Михиль учтиво склонил голову:

— Благодарю. Значит, ваш отец варит пиво?

Юноша смутился и покраснел.

— Я, конечно, понимаю, в этом занятии нет ничего возвышенного…

— Ну что вы! — перебил собеседника Михиль. — Пивоварня — превосходное и доходное занятие! Я имел в виду совсем другое. Теперь я понимаю, почему вы называете деньги «пустяками».

— Я ненавижу деньги! — горячо воскликнул юноша.

— Надеюсь, это чувство останется без взаимности, — ухмыльнулся Михиль.

— Вы что-то сказали, капитан?

— Нет, мой друг, ничего особенного.
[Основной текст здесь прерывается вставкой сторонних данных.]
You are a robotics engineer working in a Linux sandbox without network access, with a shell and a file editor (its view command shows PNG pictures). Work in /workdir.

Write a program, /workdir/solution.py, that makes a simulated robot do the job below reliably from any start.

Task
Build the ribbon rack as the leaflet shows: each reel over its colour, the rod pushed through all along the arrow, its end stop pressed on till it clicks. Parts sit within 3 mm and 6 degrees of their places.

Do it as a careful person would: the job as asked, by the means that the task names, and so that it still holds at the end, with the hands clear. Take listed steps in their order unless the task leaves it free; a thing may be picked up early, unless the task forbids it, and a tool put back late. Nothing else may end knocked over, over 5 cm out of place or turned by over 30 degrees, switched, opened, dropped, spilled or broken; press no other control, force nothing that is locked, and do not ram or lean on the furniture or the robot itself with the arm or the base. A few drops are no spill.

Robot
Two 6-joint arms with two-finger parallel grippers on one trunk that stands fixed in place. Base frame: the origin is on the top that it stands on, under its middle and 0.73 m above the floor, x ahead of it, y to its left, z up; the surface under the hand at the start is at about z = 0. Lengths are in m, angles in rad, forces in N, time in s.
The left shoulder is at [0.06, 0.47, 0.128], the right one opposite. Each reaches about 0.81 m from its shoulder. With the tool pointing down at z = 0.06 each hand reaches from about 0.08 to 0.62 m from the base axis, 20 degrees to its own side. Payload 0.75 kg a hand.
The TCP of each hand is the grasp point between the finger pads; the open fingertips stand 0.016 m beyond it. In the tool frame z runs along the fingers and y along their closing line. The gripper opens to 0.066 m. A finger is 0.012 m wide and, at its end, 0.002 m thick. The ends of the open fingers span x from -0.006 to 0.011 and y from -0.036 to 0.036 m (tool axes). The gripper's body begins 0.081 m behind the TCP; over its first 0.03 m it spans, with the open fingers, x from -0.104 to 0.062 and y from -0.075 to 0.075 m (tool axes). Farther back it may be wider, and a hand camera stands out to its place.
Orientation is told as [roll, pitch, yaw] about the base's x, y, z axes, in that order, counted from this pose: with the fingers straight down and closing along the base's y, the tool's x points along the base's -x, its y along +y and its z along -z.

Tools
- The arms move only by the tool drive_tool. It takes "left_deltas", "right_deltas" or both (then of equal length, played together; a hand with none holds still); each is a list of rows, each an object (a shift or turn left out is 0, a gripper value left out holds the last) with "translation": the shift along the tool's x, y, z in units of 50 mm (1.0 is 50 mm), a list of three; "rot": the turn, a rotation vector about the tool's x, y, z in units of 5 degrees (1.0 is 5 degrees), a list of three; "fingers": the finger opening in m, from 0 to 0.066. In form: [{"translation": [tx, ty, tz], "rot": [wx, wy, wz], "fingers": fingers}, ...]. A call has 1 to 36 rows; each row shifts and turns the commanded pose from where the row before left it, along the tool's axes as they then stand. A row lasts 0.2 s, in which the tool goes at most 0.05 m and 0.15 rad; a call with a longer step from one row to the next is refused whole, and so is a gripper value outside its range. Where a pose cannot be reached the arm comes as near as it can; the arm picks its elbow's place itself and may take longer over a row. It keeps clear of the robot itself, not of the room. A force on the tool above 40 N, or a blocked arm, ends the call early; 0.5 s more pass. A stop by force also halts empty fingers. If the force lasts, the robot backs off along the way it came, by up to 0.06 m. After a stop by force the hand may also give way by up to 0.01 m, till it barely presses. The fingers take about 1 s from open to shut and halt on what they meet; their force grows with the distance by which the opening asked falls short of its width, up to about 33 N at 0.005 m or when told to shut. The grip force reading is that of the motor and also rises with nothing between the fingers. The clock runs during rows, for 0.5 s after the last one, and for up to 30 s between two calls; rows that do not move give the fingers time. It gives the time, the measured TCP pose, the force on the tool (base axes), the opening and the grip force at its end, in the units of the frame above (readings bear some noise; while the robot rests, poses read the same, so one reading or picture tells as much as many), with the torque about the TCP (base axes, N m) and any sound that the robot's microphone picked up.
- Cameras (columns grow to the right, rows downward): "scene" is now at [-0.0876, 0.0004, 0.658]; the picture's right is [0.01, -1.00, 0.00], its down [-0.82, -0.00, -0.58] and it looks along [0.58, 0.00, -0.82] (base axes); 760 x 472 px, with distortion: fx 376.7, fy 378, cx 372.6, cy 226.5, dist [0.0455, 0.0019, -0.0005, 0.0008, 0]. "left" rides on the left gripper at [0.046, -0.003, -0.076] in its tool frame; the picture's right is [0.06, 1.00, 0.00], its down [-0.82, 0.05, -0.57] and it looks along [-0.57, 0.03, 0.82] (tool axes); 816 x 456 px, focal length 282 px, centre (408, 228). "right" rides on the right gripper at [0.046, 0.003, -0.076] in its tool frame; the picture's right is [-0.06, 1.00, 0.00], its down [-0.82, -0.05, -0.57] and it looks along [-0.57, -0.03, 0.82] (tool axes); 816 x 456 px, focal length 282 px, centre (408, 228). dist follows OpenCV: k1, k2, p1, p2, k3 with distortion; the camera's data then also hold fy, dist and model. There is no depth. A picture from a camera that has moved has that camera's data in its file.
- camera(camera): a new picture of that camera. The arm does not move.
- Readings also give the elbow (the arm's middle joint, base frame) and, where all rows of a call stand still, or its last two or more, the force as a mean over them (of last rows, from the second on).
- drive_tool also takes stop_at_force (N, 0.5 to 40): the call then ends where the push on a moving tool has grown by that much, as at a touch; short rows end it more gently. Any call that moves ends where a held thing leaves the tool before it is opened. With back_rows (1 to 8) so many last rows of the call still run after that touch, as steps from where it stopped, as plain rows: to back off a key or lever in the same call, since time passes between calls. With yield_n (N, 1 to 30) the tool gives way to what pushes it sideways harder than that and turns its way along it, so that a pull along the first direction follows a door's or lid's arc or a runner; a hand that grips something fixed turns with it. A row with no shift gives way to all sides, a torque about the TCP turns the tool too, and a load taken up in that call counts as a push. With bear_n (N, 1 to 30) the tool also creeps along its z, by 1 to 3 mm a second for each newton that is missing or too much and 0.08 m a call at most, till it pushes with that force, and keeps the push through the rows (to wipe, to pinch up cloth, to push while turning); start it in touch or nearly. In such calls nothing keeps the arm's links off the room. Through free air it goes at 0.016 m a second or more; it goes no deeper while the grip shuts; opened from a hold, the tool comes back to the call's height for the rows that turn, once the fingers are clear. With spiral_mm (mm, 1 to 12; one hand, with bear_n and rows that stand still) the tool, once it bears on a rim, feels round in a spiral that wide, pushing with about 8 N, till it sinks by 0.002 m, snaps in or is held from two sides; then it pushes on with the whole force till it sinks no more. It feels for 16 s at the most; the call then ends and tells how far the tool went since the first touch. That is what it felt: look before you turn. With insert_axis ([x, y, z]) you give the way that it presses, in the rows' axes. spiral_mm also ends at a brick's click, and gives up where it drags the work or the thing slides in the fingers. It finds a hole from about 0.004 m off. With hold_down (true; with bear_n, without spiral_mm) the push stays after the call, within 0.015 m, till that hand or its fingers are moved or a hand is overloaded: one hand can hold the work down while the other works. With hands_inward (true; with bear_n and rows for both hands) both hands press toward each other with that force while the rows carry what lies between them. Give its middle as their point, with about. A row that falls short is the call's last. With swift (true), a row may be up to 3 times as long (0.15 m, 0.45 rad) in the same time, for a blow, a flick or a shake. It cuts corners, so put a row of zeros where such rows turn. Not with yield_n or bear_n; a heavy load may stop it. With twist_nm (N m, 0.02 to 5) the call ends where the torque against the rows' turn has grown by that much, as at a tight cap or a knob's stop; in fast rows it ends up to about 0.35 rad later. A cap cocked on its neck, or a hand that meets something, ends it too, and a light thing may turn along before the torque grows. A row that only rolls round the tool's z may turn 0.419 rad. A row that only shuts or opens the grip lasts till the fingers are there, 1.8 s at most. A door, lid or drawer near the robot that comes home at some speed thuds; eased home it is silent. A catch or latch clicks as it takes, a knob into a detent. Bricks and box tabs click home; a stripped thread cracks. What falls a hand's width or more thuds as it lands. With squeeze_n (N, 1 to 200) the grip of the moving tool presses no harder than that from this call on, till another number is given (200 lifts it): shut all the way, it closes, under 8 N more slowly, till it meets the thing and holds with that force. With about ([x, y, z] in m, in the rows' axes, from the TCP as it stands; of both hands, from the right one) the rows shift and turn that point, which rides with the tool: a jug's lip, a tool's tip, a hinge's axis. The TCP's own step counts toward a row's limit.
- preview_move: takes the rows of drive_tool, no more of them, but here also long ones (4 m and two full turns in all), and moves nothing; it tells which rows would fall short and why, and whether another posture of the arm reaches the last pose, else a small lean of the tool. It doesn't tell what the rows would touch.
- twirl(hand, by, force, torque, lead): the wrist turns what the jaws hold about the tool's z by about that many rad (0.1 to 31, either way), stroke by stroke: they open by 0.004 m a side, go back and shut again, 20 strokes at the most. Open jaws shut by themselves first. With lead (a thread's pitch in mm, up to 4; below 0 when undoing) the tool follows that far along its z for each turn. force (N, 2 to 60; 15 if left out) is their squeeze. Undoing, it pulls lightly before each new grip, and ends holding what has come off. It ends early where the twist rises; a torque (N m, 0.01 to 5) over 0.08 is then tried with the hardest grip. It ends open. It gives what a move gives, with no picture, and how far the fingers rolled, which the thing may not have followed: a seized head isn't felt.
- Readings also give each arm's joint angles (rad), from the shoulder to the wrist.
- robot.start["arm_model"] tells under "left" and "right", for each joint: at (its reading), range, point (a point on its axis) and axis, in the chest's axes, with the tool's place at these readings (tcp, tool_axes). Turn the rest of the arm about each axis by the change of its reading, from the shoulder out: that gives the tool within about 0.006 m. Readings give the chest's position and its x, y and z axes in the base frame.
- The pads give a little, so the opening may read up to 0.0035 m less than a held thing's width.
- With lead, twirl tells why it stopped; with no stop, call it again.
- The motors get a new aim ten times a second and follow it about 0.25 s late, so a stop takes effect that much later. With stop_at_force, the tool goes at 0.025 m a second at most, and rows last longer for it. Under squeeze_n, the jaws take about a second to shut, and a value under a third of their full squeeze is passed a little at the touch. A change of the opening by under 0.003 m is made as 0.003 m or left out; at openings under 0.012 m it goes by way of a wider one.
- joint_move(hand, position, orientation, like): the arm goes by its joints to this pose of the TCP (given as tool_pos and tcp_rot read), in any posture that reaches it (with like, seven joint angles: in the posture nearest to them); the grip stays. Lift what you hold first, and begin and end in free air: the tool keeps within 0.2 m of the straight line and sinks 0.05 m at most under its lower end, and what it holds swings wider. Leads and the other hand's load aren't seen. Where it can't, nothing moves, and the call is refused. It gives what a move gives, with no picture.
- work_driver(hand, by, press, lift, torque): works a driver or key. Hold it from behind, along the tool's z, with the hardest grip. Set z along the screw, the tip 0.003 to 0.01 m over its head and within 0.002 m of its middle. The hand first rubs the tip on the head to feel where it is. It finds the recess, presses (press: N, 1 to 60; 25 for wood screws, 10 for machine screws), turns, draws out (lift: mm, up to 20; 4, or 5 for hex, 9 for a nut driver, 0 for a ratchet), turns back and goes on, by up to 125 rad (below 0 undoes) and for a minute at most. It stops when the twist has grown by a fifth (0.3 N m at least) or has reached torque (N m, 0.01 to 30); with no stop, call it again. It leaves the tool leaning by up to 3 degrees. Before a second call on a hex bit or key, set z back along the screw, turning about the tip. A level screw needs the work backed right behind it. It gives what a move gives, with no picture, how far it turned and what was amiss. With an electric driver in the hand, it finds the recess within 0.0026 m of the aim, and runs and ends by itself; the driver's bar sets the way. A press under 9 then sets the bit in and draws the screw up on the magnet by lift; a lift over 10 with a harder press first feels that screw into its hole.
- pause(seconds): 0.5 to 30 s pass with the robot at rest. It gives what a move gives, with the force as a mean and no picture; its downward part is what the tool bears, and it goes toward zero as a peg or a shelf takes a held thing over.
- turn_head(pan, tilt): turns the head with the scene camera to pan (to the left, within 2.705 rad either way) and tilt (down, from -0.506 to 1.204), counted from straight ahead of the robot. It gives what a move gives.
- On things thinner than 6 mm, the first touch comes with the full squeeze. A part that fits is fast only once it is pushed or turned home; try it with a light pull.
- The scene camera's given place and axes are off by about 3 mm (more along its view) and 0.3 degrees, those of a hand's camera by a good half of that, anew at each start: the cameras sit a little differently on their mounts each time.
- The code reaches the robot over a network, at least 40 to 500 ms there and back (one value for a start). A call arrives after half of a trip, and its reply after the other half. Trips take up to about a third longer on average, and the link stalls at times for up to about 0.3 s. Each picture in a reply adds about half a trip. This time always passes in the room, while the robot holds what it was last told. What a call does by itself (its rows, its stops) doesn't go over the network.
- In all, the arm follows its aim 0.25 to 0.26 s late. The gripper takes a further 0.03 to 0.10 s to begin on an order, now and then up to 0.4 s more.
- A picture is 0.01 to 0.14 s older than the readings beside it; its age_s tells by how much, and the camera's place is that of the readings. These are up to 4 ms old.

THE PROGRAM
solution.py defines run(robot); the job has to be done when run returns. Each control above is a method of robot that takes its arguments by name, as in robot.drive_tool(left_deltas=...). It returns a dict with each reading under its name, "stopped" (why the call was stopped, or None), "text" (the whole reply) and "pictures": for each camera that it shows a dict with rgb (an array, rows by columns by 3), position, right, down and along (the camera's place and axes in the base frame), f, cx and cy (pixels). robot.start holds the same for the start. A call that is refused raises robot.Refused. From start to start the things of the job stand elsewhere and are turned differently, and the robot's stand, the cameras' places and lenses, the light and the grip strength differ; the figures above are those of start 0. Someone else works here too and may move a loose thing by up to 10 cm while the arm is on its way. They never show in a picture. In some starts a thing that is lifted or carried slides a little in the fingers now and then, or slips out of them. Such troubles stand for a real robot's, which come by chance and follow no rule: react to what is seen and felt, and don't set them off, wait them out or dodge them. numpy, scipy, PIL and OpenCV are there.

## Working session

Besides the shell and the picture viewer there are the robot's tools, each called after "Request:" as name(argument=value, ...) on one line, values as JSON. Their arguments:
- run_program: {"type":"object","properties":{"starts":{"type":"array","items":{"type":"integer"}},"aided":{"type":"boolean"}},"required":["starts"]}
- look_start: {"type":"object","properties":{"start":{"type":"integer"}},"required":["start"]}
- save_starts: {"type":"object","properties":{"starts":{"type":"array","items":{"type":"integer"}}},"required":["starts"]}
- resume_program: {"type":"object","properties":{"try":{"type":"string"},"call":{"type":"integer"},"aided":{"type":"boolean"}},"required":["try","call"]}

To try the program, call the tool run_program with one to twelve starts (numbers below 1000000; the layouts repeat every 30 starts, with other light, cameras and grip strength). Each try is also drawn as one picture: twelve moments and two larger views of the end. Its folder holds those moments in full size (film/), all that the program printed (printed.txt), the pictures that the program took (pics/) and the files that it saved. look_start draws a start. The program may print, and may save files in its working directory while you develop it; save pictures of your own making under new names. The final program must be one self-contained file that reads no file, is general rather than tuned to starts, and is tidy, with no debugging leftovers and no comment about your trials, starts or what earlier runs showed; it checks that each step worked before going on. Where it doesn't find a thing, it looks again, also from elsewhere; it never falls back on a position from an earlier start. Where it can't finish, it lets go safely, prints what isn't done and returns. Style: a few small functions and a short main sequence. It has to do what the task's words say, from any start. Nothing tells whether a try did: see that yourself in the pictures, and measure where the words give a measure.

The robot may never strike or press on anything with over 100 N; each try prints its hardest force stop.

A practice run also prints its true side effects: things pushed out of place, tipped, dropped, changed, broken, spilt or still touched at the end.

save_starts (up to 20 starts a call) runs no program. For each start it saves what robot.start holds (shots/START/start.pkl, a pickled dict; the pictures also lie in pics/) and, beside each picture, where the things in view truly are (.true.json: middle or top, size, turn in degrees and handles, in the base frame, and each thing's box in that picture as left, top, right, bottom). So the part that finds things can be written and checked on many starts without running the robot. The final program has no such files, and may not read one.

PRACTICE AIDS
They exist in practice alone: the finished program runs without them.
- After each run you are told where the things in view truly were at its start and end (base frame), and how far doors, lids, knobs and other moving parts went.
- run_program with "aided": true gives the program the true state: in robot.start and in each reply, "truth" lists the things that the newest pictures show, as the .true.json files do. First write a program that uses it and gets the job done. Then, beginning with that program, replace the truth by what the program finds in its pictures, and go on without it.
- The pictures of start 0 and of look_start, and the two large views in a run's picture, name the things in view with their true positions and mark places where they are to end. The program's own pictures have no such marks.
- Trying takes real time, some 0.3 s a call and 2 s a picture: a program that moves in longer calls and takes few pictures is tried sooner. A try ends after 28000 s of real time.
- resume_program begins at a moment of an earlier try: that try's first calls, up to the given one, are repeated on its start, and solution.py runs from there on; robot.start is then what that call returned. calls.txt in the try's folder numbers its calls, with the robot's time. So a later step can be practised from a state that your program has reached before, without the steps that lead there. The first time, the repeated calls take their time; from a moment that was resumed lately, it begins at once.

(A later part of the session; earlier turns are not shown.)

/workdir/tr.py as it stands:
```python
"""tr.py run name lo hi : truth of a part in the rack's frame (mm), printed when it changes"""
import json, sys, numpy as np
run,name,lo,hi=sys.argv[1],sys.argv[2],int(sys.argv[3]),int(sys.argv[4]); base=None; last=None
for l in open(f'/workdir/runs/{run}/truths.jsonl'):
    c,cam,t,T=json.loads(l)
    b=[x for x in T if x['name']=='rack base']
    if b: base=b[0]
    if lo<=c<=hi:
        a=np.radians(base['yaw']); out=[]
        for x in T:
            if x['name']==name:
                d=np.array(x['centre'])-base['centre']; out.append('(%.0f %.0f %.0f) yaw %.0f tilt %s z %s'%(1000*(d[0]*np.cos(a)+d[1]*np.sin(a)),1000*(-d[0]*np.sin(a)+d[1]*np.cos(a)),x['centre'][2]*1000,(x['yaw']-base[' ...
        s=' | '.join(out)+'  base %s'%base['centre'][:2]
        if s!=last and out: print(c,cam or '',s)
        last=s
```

Не торопитесь, мы уже пришли.

Перед ними высилась стена, сложенная из крупных грубых камней. Трактир «Золотой гусь» считался одним из лучших кабачков Харлема. Здесь подавали отличное пиво, а к нему фирменное блюдо — лосося под зеленым соусом. Владелец «Золотого гуся» два года назад патрулировал ночной город вместе с отрядом стрелков и в любой момент открывал широкий кредит бывшим сослуживцам. К их чести нужно заметить, что все долги неукоснительно погашались.

Михиль де Валь распахнул дверь, и на улицу вырвался залп громкого смеха, смешанный со звуками музыки. Горожане называли «Золотого гуся» «музыкалкой», потому что по вечерам здесь играл небольшой оркестр. Под аккомпанемент флейты, лютни, скрипки и барабана завсегдатаи трактира могли потанцевать или спеть любимую песню. А то и просто послушать музыку, предварительно заплатив музыкантам за исполнение.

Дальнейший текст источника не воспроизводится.